Waaaaaah Waaaaaah. Call the wahmbulance. :("
(fake Department of Homeland Security letterhead)
Department of Crime Studiers
University of St. Looney
Attention: Department Chair
Dear Sir:
Re: Professor Crimpergirl, Ph.D. - Important Investigations
We are writing to inform you that we will require the presence of one of your professors during the period of September 25th - 30th. We can't tell you much - as you know, loose lips sink ships. It is enough to say that she will be needed in Yosemite National Park, to assist with an ongoing investigation of a reported criminal terrorist gang. We refer to her as Dr. Crimpergirl in this letter - you know who we mean.
The conspirators have been reported for:
1. Satirizing little George.
2. Disrespect for government agents, or as they subtly put it "tools of the fascist conspiracy".
3. Conducting unauthorized operations, including illegal campfires, speeding, feeding the wildlife, and not flushing.
4. Relying on their supposed constitutional rights.
5. Free thinking and free speech.
The conspirators will be meeting during the time Dr. Crimpergirl is needed - they have cleverly disguised it as part of the "Yosemite Facelift", some sort of feel-good volunteer event. The event itself is mostly harmless. Some helpful things are accomplished, to help redress the scandalous lack of government funding for park management. The Facelift also enables the Department to easily track these people - "volunteer one day, demonstrator the next", is our motto.
The extent of the conspiracy is not yet known, although the involvement of one "Karl Baba" is highly suspicious. His recent trip to India, supposedly to help him "see better" simply adds to this. Sounds like a terrorist to us, anyway. Their plans may include:
a) installation of surveillance devices throughout the Valley, so as to track their "enemies",
b) continuing their pattern of criminal terrorist behaviour outlined above,
c) claiming their constitutional rights,
d) pooping in the woods (one #46 claims it's certain), and
e) having too much fun with too little respect for the righteous forces of righteousness, aka this Department.
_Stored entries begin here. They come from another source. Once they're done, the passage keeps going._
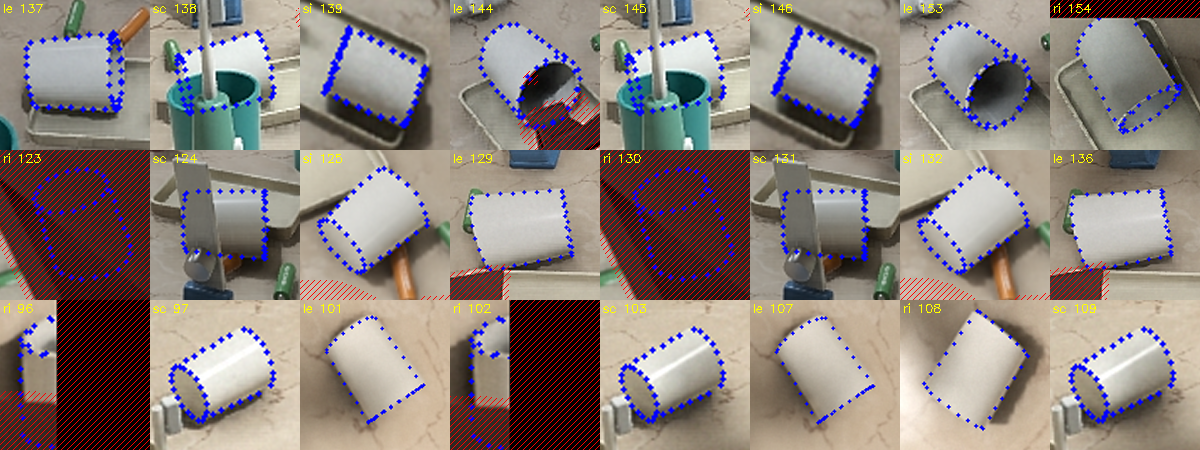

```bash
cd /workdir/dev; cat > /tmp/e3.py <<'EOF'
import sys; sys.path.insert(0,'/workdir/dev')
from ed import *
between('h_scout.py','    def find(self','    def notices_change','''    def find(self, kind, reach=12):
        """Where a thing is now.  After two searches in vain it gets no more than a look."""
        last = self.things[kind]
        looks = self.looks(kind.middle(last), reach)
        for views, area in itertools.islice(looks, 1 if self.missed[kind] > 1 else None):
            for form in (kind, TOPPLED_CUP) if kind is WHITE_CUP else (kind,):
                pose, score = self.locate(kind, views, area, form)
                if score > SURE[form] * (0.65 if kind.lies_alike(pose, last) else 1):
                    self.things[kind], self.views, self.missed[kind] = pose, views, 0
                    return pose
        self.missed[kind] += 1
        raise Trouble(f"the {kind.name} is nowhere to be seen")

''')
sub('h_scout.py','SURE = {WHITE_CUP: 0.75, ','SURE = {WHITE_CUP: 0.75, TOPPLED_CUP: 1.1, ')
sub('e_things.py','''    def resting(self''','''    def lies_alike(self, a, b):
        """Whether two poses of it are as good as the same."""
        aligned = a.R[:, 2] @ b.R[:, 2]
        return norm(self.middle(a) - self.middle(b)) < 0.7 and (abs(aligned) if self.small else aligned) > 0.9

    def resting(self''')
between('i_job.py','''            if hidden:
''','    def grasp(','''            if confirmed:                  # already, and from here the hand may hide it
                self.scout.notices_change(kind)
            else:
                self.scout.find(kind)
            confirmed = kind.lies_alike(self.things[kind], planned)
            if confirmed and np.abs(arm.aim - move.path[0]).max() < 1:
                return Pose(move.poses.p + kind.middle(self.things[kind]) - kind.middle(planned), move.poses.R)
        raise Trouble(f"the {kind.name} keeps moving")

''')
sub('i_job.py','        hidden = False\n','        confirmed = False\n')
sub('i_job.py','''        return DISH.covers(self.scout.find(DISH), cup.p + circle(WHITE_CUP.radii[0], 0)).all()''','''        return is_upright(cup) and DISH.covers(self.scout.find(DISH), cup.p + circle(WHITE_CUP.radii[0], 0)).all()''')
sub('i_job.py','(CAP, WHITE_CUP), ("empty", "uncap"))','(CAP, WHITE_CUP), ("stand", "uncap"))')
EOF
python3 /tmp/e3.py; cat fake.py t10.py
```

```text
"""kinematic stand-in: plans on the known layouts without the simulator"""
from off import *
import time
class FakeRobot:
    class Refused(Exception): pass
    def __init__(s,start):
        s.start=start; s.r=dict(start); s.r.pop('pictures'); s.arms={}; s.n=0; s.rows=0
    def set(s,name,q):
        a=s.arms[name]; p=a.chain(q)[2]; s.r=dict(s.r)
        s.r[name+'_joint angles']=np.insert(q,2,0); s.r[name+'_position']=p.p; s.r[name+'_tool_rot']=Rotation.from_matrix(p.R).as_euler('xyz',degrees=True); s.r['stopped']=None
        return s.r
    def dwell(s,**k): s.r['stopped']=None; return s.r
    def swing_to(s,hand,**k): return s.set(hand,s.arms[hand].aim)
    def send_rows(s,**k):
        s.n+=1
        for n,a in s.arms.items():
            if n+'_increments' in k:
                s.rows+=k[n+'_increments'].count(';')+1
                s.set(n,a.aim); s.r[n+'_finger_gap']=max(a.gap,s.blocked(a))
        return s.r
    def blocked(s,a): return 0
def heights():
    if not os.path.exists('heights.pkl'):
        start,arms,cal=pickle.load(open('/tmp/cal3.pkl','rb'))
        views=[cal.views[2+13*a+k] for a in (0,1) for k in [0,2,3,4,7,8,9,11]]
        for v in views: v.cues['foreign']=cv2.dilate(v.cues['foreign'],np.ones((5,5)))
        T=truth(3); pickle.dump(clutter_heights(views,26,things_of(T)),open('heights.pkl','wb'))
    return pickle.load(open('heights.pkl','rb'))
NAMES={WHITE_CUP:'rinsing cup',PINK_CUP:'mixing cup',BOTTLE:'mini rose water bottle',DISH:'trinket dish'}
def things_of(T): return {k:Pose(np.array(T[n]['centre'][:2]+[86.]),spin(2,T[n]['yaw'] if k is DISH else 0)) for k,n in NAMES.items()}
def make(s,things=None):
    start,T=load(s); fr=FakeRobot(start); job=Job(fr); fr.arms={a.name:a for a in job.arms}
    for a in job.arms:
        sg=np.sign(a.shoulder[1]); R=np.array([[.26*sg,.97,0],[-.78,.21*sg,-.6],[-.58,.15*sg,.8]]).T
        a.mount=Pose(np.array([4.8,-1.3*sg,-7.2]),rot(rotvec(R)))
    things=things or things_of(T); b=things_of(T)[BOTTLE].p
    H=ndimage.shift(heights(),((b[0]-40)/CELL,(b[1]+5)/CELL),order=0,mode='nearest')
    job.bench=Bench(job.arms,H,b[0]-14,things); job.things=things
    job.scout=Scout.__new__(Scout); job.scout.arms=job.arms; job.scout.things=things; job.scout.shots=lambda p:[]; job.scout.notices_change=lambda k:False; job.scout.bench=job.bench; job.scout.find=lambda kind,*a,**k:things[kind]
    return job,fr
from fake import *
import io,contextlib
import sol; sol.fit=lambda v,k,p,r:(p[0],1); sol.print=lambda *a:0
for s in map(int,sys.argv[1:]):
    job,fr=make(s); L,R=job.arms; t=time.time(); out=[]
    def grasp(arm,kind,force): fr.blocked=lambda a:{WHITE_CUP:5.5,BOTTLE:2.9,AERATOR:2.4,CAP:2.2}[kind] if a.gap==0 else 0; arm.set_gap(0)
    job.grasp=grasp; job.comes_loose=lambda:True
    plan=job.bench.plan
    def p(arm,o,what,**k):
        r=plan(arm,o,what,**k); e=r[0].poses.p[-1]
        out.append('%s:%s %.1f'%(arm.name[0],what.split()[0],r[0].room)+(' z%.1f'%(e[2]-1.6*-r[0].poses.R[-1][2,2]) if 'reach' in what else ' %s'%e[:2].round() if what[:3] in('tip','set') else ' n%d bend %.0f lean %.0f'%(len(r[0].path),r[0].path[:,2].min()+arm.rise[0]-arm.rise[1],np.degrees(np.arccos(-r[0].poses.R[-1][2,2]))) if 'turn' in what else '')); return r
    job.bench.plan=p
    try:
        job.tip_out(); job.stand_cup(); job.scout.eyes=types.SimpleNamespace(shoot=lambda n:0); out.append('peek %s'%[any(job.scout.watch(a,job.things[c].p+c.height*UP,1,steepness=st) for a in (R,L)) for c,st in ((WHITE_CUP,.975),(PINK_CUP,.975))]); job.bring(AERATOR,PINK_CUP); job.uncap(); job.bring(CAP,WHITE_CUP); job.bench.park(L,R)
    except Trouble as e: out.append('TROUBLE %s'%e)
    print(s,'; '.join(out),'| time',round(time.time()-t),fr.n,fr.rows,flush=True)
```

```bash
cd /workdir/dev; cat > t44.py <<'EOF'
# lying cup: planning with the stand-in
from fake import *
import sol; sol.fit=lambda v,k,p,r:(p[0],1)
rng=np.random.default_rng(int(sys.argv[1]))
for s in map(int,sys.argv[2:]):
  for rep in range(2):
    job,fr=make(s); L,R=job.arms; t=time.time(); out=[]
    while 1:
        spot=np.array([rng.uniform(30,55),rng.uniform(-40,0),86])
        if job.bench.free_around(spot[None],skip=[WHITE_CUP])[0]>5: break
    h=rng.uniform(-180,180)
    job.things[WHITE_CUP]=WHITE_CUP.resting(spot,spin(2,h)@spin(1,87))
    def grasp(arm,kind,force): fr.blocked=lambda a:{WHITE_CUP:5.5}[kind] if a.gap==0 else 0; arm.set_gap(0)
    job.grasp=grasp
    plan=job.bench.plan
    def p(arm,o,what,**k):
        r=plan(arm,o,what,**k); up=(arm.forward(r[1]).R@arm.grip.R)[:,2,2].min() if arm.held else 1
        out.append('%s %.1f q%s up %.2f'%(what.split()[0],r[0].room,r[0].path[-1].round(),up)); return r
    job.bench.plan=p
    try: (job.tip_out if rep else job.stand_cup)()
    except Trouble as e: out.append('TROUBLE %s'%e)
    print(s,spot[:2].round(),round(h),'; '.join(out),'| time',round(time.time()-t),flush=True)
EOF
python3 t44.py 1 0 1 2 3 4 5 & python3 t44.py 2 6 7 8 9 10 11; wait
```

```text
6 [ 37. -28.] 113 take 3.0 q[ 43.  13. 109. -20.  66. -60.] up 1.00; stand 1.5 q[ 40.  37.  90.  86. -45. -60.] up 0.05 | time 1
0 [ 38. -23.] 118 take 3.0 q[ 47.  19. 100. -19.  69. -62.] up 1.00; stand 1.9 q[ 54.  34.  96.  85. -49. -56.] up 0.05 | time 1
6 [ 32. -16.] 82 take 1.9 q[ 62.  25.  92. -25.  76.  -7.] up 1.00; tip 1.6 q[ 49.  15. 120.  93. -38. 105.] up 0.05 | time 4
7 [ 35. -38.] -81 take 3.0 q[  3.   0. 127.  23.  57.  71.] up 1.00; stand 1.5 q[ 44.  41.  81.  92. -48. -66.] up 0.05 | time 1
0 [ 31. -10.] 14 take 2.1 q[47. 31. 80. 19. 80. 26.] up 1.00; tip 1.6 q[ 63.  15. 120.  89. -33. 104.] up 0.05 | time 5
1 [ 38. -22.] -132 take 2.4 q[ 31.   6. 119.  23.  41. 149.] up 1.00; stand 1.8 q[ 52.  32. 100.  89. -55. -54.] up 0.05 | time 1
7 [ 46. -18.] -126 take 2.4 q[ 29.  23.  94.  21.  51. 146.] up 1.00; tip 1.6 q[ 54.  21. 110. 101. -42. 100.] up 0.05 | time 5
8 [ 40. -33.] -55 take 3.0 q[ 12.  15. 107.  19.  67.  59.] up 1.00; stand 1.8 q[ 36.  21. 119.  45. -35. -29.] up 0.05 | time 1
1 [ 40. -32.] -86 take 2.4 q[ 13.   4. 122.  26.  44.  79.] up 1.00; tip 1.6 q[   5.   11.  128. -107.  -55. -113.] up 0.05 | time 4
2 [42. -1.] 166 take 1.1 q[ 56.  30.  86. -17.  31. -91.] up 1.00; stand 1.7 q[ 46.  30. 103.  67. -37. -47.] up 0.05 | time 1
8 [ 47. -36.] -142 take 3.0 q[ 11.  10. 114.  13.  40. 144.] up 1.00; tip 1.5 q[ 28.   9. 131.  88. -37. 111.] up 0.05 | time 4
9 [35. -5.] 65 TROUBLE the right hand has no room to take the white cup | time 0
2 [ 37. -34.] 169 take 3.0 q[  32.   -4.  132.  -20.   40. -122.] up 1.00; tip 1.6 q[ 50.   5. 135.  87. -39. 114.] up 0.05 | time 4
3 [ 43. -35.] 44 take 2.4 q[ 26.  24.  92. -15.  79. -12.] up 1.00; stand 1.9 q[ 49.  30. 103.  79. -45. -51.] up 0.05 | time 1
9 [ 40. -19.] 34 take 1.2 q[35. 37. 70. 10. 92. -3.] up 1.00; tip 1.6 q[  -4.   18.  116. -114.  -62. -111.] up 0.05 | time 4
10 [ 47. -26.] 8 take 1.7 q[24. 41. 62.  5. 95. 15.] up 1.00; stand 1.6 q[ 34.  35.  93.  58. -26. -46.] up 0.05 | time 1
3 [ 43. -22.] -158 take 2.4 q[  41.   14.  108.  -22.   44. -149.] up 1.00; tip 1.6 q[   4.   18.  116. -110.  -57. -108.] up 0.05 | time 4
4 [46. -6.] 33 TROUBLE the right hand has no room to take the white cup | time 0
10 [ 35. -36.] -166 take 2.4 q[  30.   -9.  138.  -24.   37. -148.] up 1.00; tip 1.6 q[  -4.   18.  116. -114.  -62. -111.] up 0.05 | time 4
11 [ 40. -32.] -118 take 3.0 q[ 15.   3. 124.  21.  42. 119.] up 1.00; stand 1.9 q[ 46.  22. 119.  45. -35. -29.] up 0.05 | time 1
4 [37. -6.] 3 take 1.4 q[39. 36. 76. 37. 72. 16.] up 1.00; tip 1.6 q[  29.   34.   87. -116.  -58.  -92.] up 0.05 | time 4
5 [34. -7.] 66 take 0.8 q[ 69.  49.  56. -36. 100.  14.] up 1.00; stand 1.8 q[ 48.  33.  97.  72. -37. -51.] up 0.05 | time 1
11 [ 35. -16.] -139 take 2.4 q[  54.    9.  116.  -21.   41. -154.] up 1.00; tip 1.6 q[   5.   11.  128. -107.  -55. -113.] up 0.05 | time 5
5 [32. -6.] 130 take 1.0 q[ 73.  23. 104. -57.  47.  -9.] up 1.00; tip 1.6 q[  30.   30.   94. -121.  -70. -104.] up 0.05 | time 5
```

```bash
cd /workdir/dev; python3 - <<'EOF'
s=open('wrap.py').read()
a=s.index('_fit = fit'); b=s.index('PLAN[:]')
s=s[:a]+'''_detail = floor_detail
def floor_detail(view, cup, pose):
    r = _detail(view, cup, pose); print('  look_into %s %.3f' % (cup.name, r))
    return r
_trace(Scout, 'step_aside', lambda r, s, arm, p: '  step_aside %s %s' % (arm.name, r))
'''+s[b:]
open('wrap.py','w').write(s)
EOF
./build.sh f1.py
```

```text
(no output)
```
Dr. Crimpergirl has cleverly infiltrated this group, at some sacrifice to herself. Guided by her handler (aka "Parrotman"), she has become part of the group, which goes by the idealistic name "SuperTopia". Her cover name is by chance "crimpergirl", and she certainly has impressed the unwitting conspirators.
We urgently require the continued assistance of Dr. Crimpergirl at this time. Under the Patriot (Suppression of) Act, you are prohibited from discussing this matter with anyone else. If anyone should enquire as to her whereabouts, you must tell them she is on leave, due to urgent family matters.
Anticipating your cooperation - or else!
Ima Para Noyd
ps Dickie told me to do it.
pps After she's done with Yosemite, she's off to D.C. - lots of criminal conspiracies to check out there.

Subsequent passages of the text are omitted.